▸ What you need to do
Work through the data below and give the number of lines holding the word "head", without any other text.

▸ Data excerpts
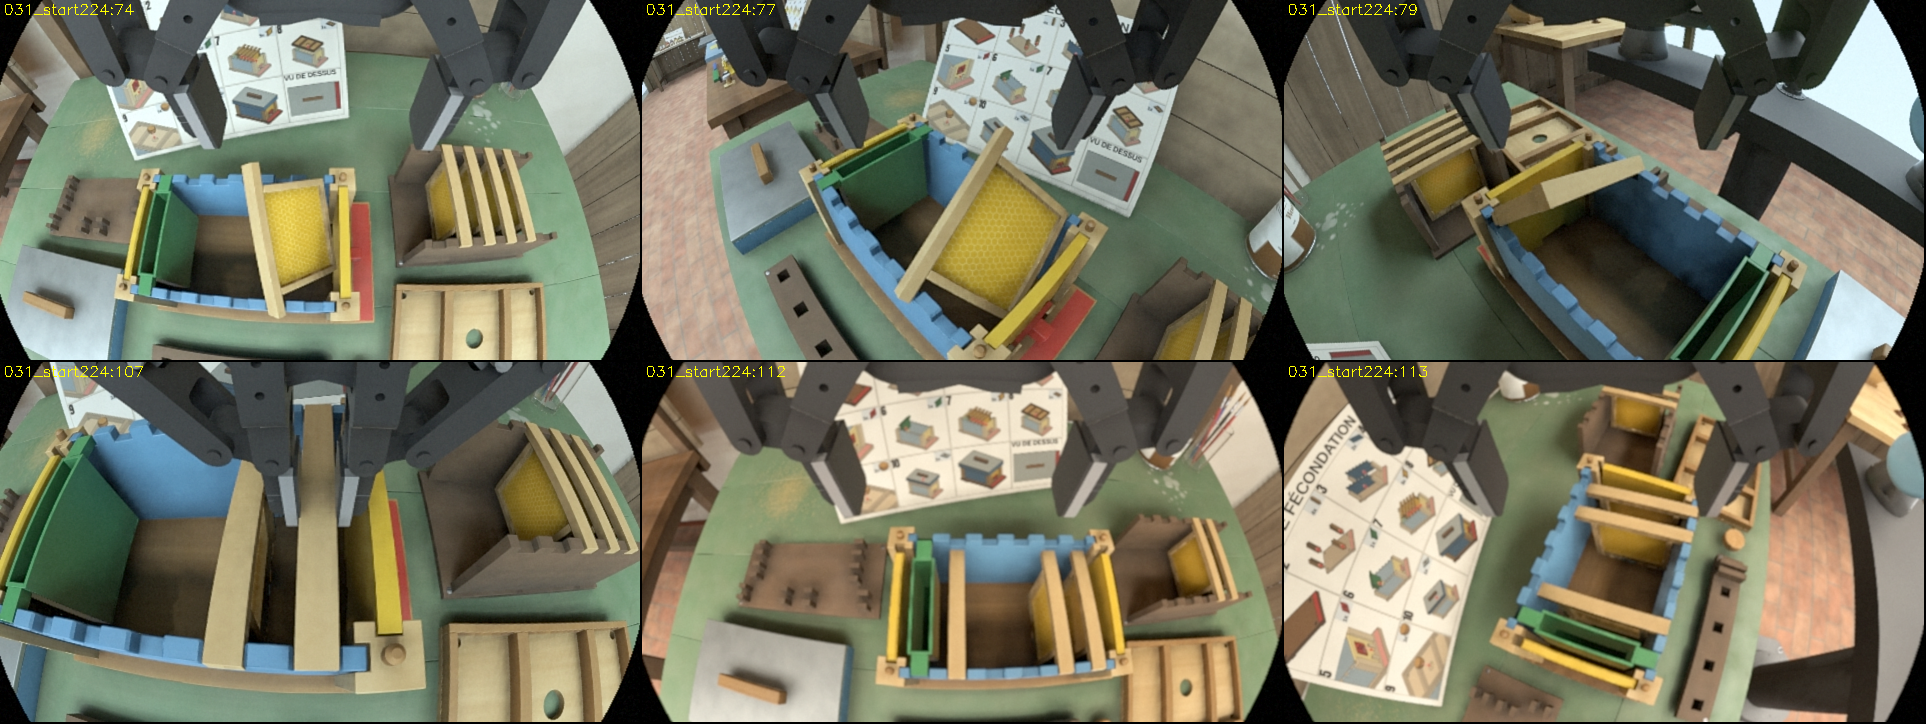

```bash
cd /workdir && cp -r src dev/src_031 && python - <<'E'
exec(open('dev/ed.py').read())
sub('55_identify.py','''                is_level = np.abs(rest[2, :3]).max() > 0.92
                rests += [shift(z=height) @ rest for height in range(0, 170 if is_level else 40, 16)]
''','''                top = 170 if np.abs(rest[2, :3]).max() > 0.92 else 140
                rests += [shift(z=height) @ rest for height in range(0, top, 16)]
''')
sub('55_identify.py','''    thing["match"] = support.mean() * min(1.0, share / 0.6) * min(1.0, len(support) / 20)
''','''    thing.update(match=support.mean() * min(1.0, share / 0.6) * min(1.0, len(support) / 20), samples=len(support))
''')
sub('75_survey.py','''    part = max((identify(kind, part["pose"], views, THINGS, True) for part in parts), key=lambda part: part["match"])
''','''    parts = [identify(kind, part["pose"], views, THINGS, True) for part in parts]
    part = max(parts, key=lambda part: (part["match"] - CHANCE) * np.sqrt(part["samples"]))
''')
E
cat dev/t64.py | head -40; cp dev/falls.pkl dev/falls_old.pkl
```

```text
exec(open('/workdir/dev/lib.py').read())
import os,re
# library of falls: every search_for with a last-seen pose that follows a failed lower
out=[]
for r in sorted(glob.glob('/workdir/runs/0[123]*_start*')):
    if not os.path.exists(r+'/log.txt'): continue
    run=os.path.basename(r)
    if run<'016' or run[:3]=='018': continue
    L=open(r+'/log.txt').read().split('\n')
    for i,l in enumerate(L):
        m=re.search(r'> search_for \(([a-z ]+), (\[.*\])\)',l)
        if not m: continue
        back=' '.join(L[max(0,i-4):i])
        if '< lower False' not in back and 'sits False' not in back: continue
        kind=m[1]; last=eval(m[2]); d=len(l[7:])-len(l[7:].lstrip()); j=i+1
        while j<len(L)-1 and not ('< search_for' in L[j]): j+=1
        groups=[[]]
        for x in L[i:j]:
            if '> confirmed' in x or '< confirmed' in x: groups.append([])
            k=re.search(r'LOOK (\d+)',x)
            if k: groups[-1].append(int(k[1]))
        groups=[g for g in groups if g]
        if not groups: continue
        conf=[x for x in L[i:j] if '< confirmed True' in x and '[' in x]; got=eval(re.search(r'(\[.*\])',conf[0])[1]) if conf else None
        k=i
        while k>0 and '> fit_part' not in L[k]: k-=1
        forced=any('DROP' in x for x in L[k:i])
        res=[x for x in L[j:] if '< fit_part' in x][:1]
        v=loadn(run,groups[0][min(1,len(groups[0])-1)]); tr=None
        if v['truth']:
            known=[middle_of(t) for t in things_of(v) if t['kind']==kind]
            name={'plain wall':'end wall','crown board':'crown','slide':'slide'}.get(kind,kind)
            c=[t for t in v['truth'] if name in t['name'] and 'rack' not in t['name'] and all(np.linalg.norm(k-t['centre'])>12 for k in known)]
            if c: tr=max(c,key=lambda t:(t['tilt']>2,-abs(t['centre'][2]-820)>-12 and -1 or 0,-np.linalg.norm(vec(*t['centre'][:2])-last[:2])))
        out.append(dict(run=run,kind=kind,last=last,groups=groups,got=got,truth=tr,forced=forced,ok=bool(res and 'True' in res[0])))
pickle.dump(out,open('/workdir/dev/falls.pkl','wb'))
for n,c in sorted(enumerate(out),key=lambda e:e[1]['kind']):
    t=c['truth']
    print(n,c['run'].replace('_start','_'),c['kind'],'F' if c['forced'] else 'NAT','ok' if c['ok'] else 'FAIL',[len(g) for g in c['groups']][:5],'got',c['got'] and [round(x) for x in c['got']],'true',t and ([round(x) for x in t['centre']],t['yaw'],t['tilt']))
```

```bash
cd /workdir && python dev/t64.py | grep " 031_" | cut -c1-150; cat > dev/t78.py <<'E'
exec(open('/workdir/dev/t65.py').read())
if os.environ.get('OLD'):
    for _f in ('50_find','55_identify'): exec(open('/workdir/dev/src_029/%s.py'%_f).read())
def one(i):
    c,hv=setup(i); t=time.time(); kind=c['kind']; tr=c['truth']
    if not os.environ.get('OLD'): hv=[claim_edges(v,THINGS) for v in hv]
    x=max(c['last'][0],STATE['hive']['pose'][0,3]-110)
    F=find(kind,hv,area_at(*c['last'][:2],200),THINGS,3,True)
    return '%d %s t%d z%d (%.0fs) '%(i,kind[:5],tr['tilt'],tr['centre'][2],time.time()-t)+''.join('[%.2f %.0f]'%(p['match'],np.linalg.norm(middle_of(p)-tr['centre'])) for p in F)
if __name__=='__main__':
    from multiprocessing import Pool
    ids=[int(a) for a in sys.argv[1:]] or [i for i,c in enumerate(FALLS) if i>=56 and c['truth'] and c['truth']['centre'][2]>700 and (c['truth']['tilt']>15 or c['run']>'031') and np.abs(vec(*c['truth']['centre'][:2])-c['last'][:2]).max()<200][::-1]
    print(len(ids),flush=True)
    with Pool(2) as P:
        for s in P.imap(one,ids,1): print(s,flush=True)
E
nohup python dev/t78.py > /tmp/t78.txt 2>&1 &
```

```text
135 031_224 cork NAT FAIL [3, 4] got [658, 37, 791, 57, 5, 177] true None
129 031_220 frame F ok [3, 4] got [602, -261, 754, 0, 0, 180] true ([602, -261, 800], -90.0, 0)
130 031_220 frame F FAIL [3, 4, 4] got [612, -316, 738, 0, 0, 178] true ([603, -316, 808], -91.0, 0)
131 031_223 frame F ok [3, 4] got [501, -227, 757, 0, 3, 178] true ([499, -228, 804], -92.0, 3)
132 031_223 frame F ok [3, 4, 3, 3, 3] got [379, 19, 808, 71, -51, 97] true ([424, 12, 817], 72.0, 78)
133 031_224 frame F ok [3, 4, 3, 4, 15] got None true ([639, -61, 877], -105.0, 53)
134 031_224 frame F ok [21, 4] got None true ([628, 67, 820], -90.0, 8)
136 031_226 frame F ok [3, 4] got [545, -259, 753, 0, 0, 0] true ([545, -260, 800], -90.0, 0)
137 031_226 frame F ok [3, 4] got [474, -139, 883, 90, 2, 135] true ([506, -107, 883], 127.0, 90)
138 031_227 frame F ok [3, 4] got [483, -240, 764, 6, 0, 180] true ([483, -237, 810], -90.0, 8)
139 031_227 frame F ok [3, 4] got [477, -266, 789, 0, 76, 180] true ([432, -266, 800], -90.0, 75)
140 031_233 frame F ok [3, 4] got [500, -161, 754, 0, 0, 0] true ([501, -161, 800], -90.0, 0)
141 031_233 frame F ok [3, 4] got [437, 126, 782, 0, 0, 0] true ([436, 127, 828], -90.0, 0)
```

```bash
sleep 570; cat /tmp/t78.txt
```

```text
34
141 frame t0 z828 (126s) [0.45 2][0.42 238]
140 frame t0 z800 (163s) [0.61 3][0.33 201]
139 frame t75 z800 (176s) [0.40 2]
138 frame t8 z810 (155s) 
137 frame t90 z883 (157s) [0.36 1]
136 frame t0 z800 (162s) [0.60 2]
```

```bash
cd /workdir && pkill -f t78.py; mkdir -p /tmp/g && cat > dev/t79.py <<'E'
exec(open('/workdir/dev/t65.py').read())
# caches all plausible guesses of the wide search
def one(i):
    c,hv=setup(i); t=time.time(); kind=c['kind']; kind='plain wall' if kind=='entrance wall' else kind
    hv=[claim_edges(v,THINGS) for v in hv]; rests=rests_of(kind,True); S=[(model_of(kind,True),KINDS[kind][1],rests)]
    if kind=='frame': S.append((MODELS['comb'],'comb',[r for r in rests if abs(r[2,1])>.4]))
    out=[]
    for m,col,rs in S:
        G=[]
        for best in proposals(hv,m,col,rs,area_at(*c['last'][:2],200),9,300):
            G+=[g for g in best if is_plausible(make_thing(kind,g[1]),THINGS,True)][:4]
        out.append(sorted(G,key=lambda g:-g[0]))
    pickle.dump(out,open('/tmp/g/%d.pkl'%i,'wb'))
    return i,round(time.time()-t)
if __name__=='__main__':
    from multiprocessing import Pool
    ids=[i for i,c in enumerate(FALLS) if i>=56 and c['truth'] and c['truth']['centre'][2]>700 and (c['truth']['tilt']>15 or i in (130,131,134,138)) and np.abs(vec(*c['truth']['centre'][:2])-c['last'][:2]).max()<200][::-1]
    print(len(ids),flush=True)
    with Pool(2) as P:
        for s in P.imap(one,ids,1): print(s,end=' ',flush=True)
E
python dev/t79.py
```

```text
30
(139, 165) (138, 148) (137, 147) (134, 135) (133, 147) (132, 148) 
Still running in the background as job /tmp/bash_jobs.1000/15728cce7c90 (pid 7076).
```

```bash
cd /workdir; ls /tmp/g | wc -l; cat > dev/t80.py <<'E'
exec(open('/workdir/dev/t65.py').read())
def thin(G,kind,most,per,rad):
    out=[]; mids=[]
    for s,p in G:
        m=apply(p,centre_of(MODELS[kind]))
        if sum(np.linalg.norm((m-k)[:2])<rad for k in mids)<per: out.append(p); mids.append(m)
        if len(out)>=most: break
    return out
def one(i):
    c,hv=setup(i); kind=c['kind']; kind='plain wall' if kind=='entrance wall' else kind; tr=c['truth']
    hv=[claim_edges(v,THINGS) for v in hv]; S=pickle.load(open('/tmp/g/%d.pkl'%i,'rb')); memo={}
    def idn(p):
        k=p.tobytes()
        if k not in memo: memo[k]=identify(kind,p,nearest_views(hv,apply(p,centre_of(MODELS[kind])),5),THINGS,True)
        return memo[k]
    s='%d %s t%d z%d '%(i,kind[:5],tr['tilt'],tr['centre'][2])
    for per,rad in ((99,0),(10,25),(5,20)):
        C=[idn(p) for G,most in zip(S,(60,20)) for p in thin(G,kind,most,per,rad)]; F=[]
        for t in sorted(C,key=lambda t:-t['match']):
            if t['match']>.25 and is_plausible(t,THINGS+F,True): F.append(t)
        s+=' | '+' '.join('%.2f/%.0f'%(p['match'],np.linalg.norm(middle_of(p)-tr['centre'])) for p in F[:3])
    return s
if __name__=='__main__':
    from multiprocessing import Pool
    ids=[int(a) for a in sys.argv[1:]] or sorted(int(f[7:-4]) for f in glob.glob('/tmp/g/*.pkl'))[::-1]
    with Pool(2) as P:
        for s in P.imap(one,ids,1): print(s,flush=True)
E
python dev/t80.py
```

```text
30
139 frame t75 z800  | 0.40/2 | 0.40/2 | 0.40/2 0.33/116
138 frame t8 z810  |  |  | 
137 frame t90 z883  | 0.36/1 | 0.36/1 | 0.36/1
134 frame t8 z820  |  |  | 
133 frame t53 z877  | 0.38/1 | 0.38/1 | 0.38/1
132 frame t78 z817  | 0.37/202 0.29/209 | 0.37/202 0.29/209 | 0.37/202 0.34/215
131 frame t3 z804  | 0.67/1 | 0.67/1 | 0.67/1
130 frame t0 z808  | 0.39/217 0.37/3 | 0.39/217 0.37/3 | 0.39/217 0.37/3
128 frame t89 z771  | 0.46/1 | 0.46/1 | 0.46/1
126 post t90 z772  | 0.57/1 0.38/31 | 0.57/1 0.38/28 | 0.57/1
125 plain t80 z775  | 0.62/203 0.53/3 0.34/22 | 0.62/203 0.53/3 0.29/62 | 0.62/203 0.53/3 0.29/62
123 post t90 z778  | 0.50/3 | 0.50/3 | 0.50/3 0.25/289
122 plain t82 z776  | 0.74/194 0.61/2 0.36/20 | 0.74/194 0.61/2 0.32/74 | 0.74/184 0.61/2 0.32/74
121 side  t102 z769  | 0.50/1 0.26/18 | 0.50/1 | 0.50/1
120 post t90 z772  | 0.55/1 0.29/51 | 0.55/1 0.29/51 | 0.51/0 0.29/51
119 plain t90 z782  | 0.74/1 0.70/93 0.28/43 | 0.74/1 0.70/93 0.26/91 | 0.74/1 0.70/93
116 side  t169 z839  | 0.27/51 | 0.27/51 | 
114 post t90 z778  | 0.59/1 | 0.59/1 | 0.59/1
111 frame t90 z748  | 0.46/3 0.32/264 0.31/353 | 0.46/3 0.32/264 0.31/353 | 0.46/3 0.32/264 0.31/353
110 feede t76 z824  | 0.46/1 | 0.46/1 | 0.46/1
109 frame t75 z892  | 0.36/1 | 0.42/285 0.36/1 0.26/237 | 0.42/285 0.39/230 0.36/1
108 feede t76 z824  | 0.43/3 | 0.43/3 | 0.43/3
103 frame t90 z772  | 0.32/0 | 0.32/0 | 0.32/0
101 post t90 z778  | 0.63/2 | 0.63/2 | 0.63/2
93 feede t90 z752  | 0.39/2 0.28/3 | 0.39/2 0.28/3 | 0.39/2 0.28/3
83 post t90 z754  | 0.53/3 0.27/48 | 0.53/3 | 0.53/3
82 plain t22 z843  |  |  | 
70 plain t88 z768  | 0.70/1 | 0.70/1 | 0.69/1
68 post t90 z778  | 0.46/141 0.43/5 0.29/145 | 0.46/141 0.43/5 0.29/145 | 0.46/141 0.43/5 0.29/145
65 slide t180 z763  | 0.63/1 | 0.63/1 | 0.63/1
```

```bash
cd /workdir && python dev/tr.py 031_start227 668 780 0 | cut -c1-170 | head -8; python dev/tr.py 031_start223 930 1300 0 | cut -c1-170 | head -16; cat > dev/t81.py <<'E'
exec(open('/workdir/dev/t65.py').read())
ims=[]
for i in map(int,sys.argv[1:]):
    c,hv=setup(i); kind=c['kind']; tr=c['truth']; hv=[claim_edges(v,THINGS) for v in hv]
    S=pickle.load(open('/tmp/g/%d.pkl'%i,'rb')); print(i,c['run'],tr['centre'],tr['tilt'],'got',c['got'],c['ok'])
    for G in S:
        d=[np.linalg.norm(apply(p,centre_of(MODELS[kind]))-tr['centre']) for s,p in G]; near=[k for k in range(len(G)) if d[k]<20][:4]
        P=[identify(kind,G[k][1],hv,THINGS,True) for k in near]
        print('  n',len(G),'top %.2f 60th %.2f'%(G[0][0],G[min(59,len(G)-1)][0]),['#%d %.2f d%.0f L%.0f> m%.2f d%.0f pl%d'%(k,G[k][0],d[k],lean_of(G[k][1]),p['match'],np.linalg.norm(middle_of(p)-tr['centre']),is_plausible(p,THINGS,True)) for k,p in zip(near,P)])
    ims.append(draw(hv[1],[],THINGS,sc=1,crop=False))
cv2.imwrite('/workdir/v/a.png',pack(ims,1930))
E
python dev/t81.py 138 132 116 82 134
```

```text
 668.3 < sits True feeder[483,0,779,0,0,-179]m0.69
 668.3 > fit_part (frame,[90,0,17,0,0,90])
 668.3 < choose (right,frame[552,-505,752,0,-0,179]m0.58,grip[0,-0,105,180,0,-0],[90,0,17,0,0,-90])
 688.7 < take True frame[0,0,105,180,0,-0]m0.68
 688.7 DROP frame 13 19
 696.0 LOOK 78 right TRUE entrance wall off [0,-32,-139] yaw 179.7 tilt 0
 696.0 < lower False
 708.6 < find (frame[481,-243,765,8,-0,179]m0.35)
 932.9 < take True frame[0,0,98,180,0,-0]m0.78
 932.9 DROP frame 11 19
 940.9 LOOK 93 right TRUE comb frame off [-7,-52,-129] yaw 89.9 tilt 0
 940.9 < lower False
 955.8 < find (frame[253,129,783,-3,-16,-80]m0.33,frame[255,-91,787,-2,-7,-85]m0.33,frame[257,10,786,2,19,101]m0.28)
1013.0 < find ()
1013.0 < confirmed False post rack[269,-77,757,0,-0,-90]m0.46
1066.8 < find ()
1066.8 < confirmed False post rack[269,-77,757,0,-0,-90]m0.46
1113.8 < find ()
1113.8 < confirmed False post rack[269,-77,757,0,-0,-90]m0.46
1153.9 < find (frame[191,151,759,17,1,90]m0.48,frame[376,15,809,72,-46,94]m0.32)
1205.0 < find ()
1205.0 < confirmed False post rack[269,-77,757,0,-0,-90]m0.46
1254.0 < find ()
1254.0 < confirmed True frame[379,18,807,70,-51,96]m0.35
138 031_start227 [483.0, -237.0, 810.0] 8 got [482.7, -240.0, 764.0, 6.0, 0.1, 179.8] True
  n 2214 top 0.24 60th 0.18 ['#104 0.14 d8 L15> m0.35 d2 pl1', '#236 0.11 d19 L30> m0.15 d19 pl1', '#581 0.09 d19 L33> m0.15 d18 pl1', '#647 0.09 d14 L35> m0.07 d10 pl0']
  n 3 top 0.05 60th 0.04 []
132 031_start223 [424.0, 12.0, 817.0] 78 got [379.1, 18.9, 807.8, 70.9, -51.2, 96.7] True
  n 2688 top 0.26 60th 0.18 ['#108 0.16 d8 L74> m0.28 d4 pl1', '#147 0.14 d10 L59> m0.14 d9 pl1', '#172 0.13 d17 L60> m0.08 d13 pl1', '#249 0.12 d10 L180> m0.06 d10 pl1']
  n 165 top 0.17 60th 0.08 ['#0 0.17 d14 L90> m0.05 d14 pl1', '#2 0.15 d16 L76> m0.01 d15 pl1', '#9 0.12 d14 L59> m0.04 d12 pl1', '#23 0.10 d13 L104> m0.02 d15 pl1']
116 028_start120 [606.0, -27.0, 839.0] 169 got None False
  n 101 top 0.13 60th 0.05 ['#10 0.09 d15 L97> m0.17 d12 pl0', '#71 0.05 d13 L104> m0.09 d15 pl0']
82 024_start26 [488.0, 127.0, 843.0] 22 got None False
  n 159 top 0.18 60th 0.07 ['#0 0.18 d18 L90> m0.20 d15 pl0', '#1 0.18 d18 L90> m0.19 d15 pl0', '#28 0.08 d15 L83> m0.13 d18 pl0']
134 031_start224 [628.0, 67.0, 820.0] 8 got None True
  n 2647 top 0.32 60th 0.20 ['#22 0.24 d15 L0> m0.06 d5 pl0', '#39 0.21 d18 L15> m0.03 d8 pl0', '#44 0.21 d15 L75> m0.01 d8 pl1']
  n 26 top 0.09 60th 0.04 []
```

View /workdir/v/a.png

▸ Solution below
2